CICADA aims to increase significantly the advancements of biomimetic life-like perception systems by providing novel data and concepts on a 'sensing-perception-action' chain. The specific objectives are the integration of knowledge from the biological paradigm (the flow of information along the chain for crickets avoiding danger) with the technological conceptualisation.

• Quantify the chain, from the stimulus, air velocity, to the escape response (IRBI)
• Abstract the information to provide the necessary technological developments and integration of biological sensors (UREADEN)
• Develop the "hardware", "software", and "wetware" for implementation in MEMS-based arrays of sensors (UT-MESA)
• Build up a hybrid demonstrator by combining the sensor output and the stimulation input to the neuro-electronic device and using the neural network to process information (FZJ)

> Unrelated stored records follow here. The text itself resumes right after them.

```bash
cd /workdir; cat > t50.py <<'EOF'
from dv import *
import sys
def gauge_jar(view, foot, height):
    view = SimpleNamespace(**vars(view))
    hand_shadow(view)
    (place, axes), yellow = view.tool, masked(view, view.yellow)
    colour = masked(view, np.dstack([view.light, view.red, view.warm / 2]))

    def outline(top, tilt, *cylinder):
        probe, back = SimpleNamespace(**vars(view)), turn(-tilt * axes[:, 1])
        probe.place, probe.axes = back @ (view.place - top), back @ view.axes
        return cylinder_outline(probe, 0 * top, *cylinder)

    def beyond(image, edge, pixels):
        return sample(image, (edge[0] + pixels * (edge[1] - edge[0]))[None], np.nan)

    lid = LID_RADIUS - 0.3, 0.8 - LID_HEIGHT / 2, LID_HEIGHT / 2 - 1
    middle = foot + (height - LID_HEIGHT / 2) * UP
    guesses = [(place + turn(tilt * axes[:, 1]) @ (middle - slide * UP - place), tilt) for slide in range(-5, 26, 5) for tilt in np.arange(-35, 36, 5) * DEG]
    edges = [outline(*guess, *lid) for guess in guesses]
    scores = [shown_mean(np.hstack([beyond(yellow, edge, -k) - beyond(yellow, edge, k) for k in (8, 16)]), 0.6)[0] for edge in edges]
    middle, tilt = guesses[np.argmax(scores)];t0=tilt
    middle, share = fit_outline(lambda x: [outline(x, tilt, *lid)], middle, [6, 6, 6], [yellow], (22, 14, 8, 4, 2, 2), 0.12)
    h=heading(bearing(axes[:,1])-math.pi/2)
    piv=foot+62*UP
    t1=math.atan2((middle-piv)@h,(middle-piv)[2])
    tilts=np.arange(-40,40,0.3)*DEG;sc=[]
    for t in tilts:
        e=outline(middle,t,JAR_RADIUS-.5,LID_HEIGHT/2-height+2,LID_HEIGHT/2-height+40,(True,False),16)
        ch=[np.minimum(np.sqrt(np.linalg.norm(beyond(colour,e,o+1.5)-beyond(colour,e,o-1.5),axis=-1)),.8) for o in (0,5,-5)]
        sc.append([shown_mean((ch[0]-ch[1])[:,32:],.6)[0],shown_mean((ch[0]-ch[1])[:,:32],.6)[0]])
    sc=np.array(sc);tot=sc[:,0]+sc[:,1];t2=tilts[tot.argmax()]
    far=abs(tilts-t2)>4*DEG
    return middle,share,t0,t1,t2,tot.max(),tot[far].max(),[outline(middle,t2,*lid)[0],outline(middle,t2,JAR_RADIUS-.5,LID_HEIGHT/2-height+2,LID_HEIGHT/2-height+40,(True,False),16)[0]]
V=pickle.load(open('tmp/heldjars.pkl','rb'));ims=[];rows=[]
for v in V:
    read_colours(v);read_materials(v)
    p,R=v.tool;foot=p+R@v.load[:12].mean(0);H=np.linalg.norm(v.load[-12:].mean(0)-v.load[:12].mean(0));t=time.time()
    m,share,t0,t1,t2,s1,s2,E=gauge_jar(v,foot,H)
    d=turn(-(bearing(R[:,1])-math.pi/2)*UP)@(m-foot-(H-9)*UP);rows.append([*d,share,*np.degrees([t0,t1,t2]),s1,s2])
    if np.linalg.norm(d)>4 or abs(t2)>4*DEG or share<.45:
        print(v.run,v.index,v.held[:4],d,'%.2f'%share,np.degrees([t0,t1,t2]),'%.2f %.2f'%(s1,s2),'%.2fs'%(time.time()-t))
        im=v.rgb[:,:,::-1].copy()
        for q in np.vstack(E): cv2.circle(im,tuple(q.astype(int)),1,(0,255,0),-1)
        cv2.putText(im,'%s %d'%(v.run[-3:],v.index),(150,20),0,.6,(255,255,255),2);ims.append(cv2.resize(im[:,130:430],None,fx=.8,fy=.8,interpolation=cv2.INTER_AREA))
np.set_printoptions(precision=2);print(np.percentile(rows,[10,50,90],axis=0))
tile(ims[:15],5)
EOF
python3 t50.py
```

Escape response in crickets (IRBI)

Escape orientation in arthropods is a highly stereotyped, quick and precise behavior based on a proper recognition of stimuli announcing imminent danger from a predator attack. The escape behavior is triggered by physical stimuli which need to be detected (air-flow, pressure, sound, vibrations, mechanical forces,…), locally amplified and filtered by specialized sense organs, transmitted, processed and integrated into a perception pattern which will control response. For preys, the sensory apparatus as well as the neural mechanisms which have been studied in greatest detail occur in crickets, for which we have a good understanding at the cellular and neuronal level. The stimuli resulting escape reactions in these cases are known to be air currents produced by an approaching predator, being a flying or running wasp or the tongue of a toad. The results obtained so far seem to apply also fairly well to the escape mechanisms of cockroaches and have strong similarities to the startling mechanisms of caterpillars and crayfishes. Thus, while we will use preferentially one species of cricket, we expect our results to be of wide relevance for many other insect groups and even for crustaceans living in water.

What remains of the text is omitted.